Arrêtons de nous raconter des histoires : caractériser la posture parentale, et donc déterminer si on peut travailler, et comment, avec les parents pour mettre fin au danger ou si c’est impossible à court terme, est l’autre pied de l’évaluation. Car la temporalité de l’enfant et celle des parents sont différentes : l’enfant a besoin que cela aille vite, parce que son enfance et son développement neuronal s’effectuent sur un temps court.

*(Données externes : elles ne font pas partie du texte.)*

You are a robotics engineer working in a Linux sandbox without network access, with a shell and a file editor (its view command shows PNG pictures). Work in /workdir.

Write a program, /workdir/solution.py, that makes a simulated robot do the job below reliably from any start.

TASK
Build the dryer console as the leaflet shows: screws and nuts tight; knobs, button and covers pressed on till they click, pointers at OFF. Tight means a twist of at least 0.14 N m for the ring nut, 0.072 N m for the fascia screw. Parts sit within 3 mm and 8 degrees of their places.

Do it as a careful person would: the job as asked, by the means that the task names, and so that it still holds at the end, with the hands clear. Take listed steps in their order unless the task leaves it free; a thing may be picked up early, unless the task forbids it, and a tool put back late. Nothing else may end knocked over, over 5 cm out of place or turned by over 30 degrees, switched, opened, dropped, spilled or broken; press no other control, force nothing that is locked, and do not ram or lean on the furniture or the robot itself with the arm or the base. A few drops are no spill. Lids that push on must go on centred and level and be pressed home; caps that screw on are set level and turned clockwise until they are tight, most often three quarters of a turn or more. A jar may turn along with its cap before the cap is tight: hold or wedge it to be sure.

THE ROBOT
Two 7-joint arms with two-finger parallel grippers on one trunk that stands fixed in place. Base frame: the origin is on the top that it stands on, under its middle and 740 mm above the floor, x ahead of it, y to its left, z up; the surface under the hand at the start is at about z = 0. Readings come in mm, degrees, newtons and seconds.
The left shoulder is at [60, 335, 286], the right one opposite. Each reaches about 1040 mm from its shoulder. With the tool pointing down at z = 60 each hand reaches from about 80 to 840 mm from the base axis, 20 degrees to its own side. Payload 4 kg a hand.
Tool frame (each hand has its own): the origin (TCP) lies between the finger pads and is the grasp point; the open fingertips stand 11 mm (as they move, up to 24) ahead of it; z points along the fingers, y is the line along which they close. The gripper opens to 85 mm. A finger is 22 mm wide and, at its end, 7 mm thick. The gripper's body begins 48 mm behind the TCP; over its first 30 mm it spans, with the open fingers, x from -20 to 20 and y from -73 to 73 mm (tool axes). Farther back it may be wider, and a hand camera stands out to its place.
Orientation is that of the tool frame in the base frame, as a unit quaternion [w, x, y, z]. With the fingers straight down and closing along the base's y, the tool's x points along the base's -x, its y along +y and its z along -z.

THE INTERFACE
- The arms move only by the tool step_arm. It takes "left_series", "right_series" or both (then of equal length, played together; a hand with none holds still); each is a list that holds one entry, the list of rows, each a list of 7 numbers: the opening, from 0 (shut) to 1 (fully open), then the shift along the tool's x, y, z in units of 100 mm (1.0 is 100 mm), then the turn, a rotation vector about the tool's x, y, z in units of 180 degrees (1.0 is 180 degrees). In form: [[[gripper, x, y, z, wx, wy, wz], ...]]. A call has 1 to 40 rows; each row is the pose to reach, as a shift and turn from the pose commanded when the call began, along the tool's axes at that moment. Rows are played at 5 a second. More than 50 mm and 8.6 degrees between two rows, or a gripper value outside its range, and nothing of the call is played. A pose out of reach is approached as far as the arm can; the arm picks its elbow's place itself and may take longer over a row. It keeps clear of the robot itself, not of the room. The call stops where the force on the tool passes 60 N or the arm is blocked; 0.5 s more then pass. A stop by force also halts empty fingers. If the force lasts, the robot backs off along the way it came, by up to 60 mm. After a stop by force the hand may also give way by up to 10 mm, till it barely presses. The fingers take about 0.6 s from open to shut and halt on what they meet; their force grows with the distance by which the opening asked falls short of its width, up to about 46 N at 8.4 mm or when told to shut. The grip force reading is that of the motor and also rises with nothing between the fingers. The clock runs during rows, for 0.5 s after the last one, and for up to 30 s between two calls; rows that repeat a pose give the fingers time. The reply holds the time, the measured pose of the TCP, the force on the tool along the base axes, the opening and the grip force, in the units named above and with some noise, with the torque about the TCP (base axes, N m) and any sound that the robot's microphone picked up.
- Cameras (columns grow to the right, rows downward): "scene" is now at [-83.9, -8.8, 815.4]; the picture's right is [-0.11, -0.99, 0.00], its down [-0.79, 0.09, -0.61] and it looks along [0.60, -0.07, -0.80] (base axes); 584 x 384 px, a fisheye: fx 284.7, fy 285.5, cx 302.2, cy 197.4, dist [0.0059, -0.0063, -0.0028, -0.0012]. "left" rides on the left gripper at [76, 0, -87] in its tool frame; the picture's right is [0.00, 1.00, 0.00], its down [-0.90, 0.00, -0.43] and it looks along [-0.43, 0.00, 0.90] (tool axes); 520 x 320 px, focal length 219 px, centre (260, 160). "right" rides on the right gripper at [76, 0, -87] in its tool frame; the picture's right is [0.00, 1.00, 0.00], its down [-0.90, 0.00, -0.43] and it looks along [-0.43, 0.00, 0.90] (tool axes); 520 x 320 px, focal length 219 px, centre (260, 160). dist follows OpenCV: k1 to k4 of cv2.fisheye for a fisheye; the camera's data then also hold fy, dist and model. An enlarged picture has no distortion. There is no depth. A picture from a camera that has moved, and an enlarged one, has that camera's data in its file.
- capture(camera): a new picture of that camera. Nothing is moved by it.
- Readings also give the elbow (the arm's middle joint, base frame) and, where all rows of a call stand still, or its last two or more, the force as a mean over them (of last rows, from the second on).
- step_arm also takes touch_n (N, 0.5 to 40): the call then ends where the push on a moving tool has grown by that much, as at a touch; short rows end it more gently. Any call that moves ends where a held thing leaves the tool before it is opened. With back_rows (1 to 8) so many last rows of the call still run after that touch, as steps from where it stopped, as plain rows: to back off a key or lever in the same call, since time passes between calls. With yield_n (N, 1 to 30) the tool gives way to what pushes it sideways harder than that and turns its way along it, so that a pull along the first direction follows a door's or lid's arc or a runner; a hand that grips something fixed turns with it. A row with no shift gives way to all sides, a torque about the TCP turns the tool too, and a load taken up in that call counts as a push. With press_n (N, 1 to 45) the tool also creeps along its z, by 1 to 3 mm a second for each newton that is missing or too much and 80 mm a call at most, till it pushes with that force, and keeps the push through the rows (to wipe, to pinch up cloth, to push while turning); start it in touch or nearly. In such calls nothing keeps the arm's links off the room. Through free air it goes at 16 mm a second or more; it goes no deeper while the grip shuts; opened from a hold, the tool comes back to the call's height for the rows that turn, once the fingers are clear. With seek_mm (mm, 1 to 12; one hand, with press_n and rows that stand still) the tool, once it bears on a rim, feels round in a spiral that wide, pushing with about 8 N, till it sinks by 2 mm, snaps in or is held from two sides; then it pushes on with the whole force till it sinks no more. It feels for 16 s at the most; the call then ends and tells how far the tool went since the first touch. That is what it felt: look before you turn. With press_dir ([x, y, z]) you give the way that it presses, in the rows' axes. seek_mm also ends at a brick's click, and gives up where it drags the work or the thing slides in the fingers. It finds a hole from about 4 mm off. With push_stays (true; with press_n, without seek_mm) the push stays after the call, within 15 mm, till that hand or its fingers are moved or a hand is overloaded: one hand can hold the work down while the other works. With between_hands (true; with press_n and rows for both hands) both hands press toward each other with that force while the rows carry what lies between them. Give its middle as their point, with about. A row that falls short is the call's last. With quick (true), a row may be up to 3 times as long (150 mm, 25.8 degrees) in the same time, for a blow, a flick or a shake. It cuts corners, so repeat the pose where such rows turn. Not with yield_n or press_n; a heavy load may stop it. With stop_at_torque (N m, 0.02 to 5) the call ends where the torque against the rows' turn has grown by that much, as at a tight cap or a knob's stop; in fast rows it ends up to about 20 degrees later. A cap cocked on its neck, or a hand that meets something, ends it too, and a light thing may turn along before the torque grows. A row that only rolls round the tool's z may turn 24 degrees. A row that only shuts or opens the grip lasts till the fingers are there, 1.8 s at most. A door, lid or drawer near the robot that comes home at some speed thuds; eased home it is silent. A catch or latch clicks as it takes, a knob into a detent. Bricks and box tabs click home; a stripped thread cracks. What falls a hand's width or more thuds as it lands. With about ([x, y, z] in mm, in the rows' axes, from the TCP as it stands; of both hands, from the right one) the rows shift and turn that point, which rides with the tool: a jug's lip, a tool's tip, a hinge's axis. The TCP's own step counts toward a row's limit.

Selon les Crips, on peut estimer entre 10 % et 20 % les IP qui ne mènent à rien après analyse. Donc, majoritairement, les IP reçues sont bien ciblées et débouchent sur des informations préoccupantes qualifiées. L’IP n’est rien qu’un signal d’alerte qui va entraîner un processus d’évaluation. Penser que les IP sont déclenchées de façon excessive vient souvent du fait qu’on associe trop souvent les mesures de la protection de l’enfance à des sanctions, où toute saisine des services aboutirait à un placement. Mais les travailleurs sociaux sont aussi là pour soutenir les enfants, en proposant d’abord des solutions d’accompagnement à leur famille. Quand on échange avec les départements, on considère qu’environ 30 % des IP constituent des informations récurrentes, c’est-à-dire qu’elles font suite à deux IP précédentes. Alors je veux bien croire que certains aient des états d’âme à l’idée que l’on envoie trop d’IP, mais, en réalité, on a plutôt tendance à sous-évaluer le danger. N’oublions pas que s’il y a des erreurs réparables, d’autres ne le sont pas. Selon un rapport des inspections générales, 46 % des situations d’infanticide étaient connues des services sociaux ou judiciaires.
(1) Lire le dossier juridique « Evaluation de l’enfance en danger » dans les ASH n° 3298 du 10-03-23, p. 14.